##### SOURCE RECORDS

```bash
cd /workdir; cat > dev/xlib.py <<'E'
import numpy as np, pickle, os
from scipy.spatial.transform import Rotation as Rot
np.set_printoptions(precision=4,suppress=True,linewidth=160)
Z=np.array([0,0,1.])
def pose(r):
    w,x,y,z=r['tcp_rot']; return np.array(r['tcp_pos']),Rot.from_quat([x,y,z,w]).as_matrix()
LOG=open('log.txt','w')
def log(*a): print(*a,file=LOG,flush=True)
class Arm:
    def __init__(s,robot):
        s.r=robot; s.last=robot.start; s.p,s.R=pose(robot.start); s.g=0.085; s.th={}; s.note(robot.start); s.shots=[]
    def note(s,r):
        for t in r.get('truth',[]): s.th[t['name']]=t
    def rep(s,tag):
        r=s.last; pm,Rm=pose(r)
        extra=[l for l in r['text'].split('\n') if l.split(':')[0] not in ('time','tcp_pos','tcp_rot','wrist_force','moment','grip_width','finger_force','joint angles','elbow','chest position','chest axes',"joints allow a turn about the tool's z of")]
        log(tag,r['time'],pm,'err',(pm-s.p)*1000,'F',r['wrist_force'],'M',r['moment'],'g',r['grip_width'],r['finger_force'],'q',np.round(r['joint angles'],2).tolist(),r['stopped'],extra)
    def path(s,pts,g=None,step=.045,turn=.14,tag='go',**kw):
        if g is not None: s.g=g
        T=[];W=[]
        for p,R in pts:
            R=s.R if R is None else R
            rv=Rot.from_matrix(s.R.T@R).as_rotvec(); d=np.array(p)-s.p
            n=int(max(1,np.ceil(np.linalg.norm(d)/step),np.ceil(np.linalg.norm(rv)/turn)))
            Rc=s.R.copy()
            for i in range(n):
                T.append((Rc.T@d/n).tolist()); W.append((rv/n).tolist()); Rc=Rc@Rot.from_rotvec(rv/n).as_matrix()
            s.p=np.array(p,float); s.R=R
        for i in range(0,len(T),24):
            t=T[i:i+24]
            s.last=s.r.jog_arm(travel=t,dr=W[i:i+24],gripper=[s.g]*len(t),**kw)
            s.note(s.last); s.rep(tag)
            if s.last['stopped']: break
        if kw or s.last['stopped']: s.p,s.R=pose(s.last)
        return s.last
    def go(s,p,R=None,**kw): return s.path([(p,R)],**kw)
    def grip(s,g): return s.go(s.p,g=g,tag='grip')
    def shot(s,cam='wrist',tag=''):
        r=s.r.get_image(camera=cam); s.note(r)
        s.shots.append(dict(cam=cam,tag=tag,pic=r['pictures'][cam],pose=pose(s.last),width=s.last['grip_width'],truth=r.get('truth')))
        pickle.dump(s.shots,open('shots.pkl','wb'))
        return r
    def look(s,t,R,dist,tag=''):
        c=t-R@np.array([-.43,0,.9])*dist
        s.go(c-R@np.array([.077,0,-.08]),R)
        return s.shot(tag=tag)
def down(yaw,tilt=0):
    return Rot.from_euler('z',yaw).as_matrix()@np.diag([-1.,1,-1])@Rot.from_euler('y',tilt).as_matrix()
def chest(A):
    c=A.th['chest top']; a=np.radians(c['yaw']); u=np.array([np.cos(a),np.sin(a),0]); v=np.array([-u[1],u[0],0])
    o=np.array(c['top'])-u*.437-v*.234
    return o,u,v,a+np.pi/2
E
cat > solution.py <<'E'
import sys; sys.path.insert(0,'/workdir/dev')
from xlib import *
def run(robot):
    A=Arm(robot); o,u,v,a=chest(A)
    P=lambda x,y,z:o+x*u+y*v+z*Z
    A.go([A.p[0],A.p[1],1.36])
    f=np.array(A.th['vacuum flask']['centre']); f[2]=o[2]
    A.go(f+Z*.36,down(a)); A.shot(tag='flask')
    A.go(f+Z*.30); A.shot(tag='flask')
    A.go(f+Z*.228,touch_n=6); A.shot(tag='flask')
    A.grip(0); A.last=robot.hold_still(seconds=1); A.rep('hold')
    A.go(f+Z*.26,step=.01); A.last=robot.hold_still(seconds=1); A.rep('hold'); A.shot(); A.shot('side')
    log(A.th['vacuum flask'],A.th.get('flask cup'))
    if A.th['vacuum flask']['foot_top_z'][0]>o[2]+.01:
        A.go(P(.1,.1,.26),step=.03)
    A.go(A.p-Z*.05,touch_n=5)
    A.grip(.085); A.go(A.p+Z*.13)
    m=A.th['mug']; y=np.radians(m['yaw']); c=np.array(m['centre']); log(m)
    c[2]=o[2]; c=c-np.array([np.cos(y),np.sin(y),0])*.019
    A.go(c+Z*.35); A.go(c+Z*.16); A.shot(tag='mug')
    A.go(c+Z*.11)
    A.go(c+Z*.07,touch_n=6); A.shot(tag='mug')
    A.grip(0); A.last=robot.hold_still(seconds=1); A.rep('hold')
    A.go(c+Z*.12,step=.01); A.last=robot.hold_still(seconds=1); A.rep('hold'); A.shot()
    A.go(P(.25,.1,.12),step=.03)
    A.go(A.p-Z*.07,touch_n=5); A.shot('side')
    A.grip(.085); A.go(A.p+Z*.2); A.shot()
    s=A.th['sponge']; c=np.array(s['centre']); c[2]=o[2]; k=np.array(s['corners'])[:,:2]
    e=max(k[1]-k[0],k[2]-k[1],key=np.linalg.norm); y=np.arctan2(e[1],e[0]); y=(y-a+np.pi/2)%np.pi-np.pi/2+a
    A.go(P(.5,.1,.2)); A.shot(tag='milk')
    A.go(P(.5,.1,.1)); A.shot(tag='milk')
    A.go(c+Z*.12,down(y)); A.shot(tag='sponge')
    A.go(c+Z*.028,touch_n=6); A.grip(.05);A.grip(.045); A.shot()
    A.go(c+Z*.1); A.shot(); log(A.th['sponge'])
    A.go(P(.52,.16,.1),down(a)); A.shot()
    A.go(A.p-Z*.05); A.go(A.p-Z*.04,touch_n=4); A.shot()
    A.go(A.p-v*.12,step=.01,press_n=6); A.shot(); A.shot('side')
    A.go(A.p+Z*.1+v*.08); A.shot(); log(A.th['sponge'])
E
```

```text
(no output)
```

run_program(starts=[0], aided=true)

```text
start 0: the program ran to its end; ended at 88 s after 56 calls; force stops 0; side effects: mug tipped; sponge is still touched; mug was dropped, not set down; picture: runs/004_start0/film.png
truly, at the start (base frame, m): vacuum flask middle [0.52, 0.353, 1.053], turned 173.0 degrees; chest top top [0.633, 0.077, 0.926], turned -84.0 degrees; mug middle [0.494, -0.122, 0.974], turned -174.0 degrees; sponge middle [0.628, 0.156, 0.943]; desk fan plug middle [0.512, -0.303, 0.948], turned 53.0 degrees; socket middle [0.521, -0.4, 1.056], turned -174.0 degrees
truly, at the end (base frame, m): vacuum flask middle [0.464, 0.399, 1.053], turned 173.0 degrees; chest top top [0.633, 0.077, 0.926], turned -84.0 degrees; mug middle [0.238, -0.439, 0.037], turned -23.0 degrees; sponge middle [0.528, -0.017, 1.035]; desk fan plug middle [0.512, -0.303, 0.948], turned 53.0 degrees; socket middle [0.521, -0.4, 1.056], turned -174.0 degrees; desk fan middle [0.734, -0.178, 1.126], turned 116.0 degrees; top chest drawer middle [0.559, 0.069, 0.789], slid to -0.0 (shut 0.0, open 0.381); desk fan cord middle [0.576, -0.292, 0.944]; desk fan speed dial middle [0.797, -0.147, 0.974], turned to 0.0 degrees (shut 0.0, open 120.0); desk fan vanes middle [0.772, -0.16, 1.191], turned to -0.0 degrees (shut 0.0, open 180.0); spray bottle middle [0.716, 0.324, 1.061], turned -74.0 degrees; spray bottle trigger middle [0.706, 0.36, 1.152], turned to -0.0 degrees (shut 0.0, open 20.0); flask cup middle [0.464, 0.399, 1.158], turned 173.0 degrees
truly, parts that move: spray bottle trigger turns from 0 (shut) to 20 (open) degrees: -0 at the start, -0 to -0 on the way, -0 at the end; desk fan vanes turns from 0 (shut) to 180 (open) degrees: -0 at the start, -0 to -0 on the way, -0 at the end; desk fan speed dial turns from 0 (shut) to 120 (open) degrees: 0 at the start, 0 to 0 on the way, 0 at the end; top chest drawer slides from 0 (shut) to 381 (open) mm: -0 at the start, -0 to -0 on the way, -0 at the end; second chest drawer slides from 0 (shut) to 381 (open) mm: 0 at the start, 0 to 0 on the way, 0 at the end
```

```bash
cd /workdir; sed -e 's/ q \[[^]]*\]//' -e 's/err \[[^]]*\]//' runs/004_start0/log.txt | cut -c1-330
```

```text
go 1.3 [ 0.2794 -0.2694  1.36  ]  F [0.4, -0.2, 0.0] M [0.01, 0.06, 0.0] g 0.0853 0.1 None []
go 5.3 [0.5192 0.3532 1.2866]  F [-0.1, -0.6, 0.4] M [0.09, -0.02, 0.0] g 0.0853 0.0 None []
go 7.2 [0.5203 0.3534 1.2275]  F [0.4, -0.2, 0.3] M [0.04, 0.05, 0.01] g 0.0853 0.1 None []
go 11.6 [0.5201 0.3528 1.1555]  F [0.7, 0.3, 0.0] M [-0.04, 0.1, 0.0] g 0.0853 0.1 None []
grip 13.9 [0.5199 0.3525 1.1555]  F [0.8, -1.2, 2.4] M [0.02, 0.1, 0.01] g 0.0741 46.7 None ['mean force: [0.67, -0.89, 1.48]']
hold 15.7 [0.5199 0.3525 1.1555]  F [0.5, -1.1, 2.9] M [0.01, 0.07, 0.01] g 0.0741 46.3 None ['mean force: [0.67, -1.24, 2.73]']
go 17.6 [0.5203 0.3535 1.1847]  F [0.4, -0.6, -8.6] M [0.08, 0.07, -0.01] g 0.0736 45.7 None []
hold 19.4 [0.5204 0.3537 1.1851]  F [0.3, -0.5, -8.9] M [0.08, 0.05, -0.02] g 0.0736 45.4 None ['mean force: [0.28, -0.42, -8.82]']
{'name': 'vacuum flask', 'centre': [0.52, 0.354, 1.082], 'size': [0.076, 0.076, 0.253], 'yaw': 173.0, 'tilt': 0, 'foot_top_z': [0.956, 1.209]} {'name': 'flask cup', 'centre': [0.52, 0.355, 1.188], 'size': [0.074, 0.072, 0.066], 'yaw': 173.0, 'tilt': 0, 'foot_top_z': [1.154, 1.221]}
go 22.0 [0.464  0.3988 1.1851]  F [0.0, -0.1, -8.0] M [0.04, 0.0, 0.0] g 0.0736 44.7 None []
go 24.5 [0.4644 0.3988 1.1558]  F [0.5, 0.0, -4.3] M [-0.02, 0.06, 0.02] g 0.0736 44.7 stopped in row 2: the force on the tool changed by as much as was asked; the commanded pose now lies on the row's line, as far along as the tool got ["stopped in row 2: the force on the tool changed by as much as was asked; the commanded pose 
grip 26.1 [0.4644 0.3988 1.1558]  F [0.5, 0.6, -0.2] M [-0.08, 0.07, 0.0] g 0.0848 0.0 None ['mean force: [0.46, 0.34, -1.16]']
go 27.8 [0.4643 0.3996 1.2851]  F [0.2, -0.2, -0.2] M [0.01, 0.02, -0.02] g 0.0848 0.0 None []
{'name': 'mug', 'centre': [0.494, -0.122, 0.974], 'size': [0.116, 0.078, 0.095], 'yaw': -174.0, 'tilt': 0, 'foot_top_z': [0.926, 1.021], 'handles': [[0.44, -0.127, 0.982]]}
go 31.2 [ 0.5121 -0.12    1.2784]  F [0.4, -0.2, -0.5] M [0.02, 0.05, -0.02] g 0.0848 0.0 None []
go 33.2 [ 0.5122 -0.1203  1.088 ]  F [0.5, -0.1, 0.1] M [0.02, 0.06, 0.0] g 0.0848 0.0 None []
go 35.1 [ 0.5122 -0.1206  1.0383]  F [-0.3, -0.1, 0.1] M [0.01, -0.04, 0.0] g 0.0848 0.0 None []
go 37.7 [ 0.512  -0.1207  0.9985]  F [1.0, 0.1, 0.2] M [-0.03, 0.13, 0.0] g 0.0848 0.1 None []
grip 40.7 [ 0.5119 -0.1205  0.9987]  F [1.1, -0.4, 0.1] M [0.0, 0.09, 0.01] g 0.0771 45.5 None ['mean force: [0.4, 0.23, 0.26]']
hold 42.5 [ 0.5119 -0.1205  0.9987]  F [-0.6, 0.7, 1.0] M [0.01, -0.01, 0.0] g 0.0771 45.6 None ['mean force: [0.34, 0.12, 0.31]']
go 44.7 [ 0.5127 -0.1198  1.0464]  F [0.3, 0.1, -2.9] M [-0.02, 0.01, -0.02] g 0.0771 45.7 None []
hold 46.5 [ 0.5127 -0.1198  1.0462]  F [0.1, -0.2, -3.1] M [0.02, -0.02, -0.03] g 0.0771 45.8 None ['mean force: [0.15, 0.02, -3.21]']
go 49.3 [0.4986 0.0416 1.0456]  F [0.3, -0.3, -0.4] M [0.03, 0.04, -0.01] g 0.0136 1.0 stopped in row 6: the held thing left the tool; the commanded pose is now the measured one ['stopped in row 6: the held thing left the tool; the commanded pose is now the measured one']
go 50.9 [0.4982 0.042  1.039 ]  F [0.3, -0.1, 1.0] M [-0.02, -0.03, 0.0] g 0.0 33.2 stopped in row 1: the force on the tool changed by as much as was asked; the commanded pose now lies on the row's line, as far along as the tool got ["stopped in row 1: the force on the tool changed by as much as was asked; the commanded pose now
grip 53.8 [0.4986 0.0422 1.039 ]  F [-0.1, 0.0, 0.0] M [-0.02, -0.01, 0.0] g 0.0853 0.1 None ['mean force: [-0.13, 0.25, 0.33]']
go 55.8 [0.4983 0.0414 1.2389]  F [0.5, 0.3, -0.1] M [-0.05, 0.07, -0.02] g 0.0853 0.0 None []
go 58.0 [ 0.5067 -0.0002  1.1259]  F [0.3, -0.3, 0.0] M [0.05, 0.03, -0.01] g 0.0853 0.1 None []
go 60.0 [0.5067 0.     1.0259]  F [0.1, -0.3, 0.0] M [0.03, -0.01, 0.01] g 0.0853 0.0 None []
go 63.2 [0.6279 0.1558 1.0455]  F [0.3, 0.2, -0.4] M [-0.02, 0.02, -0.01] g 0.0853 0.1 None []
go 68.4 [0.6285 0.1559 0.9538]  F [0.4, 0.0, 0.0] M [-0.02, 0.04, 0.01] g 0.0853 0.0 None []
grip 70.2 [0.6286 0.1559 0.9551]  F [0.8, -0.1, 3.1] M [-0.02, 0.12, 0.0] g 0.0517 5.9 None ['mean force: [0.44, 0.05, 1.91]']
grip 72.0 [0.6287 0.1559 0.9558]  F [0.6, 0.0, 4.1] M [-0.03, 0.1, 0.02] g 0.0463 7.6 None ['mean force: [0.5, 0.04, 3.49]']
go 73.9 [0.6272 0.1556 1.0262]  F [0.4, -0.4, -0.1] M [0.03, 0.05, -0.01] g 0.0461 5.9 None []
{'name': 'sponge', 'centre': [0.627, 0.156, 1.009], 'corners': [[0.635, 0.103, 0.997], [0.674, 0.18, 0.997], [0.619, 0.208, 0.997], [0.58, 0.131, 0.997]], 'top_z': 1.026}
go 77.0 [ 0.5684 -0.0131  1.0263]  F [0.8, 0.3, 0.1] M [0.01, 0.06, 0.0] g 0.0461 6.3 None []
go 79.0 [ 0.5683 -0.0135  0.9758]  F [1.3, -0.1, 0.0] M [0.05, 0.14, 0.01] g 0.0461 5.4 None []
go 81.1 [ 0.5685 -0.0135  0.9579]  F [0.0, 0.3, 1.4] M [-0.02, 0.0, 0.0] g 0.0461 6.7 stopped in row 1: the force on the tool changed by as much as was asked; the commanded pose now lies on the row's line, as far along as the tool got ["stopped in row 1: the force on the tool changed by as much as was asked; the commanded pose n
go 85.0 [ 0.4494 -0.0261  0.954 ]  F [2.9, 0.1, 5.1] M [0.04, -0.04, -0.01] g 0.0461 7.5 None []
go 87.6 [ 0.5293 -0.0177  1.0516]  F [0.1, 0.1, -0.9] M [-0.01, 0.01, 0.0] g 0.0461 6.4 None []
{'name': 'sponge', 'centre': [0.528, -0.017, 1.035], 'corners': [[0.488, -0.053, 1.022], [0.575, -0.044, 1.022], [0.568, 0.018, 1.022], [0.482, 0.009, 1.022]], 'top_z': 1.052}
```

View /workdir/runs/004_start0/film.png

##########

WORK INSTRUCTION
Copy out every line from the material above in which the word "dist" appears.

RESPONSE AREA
    def look(s,t,R,dist,tag=''):
        c=t-R@np.array([-.43,0,.9])*dist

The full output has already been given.